2. Os Estados-Membros velarão por que sejam respeitados no contrato os seguintes princípios:
a) Consoante o tipo de viagem organizada em questão, o contrato incluirá pelo menos as cláusulas constantes do anexo;
b) Todas as cláusulas do contrato devem ser consignadas por escrito ou sob qualquer outra forma que seja compreensível e acessível para o consumidor e devem ser-lhe comunicadas antes da conclusão do contrato; o consumidor receberá uma cópia do mesmo;
c) O disposto na alínea b) não deve impedir a celebração tardia ou 'à última hora' de reservas ou de contratos.
3. Caso se veja impedido de participar na viagem organizada, o consumidor pode ceder a sua reserva a uma pessoa que preencha todas as condições requeridas para a viagem organizada, após ter comunicado o facto ao operador ou à agência num prazo razoável antes da data de partida. A pessoa que cede a sua viagem organizada e o cessionário são solidariamente responsáveis, perante o operador ou a agência que sejam partes no contrato, pelo pagamento do saldo do preço, bem como pelos eventuais custos adicionais ocasionados pela referida cessão.
4. a) Os preços estabelecidos pelo contrato não são suscetíveis de revisão, exceto se o contrato previr expressamente a possibilidade de revisão, tanto no sentido da alta como no da baixa, e determinar as regras precisas de cálculo, unicamente para ter em conta variações:
- do custo dos transportes, incluindo o custo do combustível,
- dos direitos, impostos ou taxas cobráveis sobre determinados serviços, tais como taxas de aterragem, de desembarque ou de embarque nos portos e aeroportos,
- das taxas de câmbio aplicadas à viagem organizada em questão;
b) Nos vinte dias que precedem a data de partida prevista, o preço fixado no contrato não pode ser aumentado.

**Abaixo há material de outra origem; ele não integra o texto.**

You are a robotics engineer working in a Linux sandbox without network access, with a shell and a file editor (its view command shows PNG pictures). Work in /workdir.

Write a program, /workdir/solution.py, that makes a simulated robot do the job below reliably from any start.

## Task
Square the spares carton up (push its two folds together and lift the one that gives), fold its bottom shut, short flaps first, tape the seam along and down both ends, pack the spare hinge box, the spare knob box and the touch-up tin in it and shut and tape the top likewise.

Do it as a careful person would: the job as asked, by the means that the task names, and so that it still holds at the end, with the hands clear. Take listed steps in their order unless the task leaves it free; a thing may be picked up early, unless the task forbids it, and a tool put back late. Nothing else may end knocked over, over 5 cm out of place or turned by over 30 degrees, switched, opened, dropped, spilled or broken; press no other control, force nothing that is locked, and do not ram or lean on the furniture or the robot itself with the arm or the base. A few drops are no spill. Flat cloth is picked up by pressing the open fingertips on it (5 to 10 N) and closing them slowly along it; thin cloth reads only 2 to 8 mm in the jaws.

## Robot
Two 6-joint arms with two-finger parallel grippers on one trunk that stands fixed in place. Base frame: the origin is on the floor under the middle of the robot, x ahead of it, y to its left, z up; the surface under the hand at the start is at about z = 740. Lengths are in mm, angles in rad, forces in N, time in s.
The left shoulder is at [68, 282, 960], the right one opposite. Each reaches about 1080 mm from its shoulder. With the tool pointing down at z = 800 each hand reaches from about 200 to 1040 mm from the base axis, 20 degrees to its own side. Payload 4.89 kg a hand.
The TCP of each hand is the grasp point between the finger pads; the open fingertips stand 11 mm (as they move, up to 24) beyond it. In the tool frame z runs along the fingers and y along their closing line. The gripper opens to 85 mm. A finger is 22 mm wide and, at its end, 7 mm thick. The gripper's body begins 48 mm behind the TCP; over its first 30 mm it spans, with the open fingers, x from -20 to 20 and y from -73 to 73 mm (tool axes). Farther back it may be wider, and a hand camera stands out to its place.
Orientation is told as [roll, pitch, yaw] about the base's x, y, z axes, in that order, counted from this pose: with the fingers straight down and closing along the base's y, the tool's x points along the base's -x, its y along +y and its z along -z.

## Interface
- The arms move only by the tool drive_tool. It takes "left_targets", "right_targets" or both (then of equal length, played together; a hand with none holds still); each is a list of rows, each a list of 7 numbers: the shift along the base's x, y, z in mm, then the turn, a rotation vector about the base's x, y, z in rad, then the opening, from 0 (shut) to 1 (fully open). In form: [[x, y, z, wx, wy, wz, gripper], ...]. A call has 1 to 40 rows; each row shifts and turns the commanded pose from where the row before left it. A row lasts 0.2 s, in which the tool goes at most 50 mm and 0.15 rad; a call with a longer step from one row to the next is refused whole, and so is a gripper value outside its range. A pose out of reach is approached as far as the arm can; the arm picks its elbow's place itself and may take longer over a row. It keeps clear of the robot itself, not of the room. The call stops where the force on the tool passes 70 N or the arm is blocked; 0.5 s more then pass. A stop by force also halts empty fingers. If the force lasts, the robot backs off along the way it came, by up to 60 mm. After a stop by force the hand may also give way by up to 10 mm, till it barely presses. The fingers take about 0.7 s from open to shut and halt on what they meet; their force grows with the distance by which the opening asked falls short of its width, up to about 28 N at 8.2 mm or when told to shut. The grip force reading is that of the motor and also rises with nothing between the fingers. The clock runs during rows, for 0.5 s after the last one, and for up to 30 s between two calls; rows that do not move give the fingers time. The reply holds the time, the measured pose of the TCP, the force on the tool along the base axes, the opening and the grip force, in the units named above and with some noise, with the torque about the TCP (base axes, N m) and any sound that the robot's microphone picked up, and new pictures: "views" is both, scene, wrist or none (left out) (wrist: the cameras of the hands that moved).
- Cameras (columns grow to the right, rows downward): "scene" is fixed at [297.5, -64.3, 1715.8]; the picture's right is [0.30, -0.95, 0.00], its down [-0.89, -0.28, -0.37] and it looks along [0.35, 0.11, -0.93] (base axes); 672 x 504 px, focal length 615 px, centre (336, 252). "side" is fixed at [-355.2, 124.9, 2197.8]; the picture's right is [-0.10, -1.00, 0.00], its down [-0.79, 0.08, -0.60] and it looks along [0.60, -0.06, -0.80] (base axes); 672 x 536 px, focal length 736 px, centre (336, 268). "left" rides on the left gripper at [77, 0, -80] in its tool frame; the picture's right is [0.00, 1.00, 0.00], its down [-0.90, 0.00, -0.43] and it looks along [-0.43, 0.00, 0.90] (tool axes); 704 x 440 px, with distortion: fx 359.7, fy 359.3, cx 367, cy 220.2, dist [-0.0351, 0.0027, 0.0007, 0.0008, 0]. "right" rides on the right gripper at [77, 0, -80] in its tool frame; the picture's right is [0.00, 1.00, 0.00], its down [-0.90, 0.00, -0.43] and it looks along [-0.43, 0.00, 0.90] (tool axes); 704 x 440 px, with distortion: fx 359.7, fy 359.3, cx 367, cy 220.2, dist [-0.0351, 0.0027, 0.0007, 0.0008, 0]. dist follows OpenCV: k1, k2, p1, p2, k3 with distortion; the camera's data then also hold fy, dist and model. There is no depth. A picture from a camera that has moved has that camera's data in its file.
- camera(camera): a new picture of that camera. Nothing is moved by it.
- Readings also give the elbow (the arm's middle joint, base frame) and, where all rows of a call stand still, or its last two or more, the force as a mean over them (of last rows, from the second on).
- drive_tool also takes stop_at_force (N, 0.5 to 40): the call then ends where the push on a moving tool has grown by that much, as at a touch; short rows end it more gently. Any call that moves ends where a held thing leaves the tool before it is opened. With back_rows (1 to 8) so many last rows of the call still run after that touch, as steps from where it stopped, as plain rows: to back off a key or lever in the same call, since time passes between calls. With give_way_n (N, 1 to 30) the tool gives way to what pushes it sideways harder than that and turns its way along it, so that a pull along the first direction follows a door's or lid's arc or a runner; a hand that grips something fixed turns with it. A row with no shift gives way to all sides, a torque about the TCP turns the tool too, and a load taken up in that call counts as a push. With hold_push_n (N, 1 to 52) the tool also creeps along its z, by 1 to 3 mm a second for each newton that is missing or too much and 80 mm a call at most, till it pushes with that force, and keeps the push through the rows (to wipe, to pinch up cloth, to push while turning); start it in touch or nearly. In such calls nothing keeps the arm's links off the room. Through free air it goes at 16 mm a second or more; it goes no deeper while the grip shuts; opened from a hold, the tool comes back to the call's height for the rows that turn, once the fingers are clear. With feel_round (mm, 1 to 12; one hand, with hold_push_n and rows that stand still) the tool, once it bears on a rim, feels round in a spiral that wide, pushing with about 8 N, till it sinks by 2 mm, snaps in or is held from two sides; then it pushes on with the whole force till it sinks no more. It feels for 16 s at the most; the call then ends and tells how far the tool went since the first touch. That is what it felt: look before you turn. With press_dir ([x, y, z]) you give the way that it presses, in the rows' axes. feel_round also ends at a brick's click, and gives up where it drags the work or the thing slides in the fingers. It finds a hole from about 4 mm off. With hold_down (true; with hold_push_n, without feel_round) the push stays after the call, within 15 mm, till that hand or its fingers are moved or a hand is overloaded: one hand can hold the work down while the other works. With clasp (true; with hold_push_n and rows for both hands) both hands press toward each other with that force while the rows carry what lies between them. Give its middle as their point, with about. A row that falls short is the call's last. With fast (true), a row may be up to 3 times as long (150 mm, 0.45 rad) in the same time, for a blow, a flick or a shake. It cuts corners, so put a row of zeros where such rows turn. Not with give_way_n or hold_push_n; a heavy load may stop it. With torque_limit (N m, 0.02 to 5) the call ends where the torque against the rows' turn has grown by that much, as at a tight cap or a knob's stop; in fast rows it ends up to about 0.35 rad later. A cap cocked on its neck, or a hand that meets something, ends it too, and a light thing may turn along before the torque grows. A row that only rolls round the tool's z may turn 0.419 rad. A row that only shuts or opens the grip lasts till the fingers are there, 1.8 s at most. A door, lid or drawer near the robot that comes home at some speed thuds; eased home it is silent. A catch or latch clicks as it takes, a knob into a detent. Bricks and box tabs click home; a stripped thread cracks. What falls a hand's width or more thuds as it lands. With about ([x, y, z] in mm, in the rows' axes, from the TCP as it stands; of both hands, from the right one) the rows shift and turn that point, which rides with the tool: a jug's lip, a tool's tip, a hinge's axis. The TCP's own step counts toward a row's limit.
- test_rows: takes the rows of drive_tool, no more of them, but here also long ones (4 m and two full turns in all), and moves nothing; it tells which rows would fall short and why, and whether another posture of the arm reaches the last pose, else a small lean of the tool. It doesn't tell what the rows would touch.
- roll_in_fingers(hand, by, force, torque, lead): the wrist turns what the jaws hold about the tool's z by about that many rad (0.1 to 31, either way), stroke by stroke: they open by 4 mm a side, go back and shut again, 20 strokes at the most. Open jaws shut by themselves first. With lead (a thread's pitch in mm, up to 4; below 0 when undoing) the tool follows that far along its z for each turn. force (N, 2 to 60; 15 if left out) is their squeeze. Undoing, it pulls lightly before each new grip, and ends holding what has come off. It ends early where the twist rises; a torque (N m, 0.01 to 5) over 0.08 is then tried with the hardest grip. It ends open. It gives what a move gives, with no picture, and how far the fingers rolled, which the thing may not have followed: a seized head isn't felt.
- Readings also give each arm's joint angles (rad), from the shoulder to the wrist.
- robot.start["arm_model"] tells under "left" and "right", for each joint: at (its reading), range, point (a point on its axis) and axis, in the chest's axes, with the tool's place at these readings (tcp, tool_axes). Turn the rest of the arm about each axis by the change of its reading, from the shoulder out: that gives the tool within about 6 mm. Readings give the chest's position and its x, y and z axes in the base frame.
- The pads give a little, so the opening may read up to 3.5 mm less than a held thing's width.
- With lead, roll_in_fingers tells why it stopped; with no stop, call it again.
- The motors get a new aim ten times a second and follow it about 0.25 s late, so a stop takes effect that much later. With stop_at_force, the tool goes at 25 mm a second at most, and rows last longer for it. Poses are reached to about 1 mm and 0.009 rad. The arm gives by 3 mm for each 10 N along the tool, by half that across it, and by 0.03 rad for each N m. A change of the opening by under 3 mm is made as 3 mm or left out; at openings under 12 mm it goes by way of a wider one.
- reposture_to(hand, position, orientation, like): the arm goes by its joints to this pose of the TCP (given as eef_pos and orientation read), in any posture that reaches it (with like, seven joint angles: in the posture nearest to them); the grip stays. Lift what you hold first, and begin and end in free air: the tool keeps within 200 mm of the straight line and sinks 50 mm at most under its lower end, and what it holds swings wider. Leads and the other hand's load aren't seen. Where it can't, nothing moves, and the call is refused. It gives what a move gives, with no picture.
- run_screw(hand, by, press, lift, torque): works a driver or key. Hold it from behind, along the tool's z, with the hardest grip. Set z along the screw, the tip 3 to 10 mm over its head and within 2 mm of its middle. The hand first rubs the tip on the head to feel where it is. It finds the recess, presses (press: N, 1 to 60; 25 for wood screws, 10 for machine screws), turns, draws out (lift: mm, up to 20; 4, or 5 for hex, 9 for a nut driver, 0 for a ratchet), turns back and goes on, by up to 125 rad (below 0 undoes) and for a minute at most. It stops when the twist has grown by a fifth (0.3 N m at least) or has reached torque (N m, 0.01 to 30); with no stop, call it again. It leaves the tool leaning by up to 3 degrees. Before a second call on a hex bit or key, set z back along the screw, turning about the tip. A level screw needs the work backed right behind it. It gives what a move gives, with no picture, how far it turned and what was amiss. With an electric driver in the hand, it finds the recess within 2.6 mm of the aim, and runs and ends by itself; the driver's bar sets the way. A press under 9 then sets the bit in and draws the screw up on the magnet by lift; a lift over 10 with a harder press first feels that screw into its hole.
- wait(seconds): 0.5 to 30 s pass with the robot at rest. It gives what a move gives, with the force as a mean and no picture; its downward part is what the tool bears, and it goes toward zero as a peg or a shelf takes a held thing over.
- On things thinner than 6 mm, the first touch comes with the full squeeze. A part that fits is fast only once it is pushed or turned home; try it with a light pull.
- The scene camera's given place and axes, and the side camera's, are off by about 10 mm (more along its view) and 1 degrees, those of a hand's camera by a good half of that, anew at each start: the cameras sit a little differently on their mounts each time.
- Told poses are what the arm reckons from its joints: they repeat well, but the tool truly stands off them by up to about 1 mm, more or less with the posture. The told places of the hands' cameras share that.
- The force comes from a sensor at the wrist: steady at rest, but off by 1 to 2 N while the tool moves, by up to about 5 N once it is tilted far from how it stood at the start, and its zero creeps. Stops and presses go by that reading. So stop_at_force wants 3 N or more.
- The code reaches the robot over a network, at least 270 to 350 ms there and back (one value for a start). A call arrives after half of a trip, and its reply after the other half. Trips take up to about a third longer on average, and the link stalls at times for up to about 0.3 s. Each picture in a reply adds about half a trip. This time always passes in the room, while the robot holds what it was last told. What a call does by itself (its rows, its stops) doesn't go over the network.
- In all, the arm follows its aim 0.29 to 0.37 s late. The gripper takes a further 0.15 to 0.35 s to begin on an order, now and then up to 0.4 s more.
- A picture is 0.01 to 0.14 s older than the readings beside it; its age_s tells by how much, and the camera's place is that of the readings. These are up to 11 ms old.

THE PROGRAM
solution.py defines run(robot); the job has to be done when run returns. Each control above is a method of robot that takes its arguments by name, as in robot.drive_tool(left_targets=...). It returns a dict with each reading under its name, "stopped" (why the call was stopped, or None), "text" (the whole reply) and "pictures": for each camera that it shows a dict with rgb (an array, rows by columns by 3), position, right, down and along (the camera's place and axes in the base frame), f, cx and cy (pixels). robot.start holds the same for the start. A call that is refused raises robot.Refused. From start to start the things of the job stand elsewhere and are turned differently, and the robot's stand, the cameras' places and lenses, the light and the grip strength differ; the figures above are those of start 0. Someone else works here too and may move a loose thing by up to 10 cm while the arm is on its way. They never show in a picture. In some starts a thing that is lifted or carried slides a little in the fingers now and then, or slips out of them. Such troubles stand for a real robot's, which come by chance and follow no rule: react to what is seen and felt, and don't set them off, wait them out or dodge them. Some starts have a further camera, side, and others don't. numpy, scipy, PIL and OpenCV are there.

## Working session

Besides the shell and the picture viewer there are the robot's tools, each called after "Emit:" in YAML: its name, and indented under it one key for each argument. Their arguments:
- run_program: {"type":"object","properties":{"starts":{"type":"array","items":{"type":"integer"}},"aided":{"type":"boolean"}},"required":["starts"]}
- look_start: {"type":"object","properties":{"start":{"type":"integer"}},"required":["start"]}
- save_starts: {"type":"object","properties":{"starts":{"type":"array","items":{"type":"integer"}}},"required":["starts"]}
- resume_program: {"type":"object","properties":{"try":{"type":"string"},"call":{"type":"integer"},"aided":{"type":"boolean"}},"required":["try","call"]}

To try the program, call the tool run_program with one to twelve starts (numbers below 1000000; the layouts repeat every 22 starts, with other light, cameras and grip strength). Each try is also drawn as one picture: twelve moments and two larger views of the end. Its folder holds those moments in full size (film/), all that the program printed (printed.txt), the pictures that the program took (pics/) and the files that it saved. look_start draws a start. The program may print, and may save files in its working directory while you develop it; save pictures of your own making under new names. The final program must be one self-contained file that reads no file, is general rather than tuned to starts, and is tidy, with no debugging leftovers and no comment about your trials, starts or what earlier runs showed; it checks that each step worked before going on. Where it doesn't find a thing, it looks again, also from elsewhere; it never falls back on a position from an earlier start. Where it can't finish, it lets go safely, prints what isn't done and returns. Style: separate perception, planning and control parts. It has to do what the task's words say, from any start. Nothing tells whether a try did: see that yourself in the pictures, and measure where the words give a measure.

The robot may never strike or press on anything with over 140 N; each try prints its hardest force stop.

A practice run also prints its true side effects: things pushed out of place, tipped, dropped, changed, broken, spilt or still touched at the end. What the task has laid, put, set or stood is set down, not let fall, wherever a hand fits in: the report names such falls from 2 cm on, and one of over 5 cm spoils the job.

B[2]. Regulamentação Nacional
Artigo 17.º
Noção e espécies
1 - São viagens turísticas as que combinem dois dos serviços seguintes:
a) Transporte;
b) Alojamento;
c) Serviços turísticos não subsidiários do transporte e do alojamento.
2 - São viagens organizadas as viagens turísticas que, combinando previamente dois dos serviços seguintes, sejam vendidas ou propostas para venda a um preço com tudo incluído, quando excedam vinte e quatro horas ou incluam uma dormida:
a) Transporte;
b) Alojamento;
c) Serviços turísticos não subsidiários do transporte e do alojamento, nomeadamente os  relacionados com eventos desportivos, religiosos e culturais, desde que representem  uma parte significativa da viagem.
3 - São viagens por medida as viagens turísticas preparadas a pedido do cliente para satisfação das solicitações por este definidas.
4 - Não são havidas como viagens turísticas aquelas em que a agência se limita a intervir como mera intermediária em vendas ou reservas de serviços avulsos solicitados pelo cliente.
5 - A eventual faturação separada dos diversos elementos de uma viagem organizada não prejudica a sua qualificação legal nem a aplicação do respetivo regime.

Factos/Tramitação
Alberto Carlos Lobo Gonçalves Garrido (Garrido) comprou à Sociedade Club-Tour e Turismo SA, uma viagem, para a Grécia, que incluía bilhetes de avião e o alojamento por duas semanas.

Por seu lado, a Club-Tour contratualizou/comprou o alojamento de Garrido com a Club Med, que tratou das reservas e estipulou o preço com tudo incluído.

Ora, aquando da chegada da família Garrido ao empreendimento, deparou-se com enormes problemas no seu alojamento, problemas esses que os impossibilitaram gozar as suas férias plenamente, e apesar de terem solicitado a troca de espaço, tal pedido não foi satisfeito.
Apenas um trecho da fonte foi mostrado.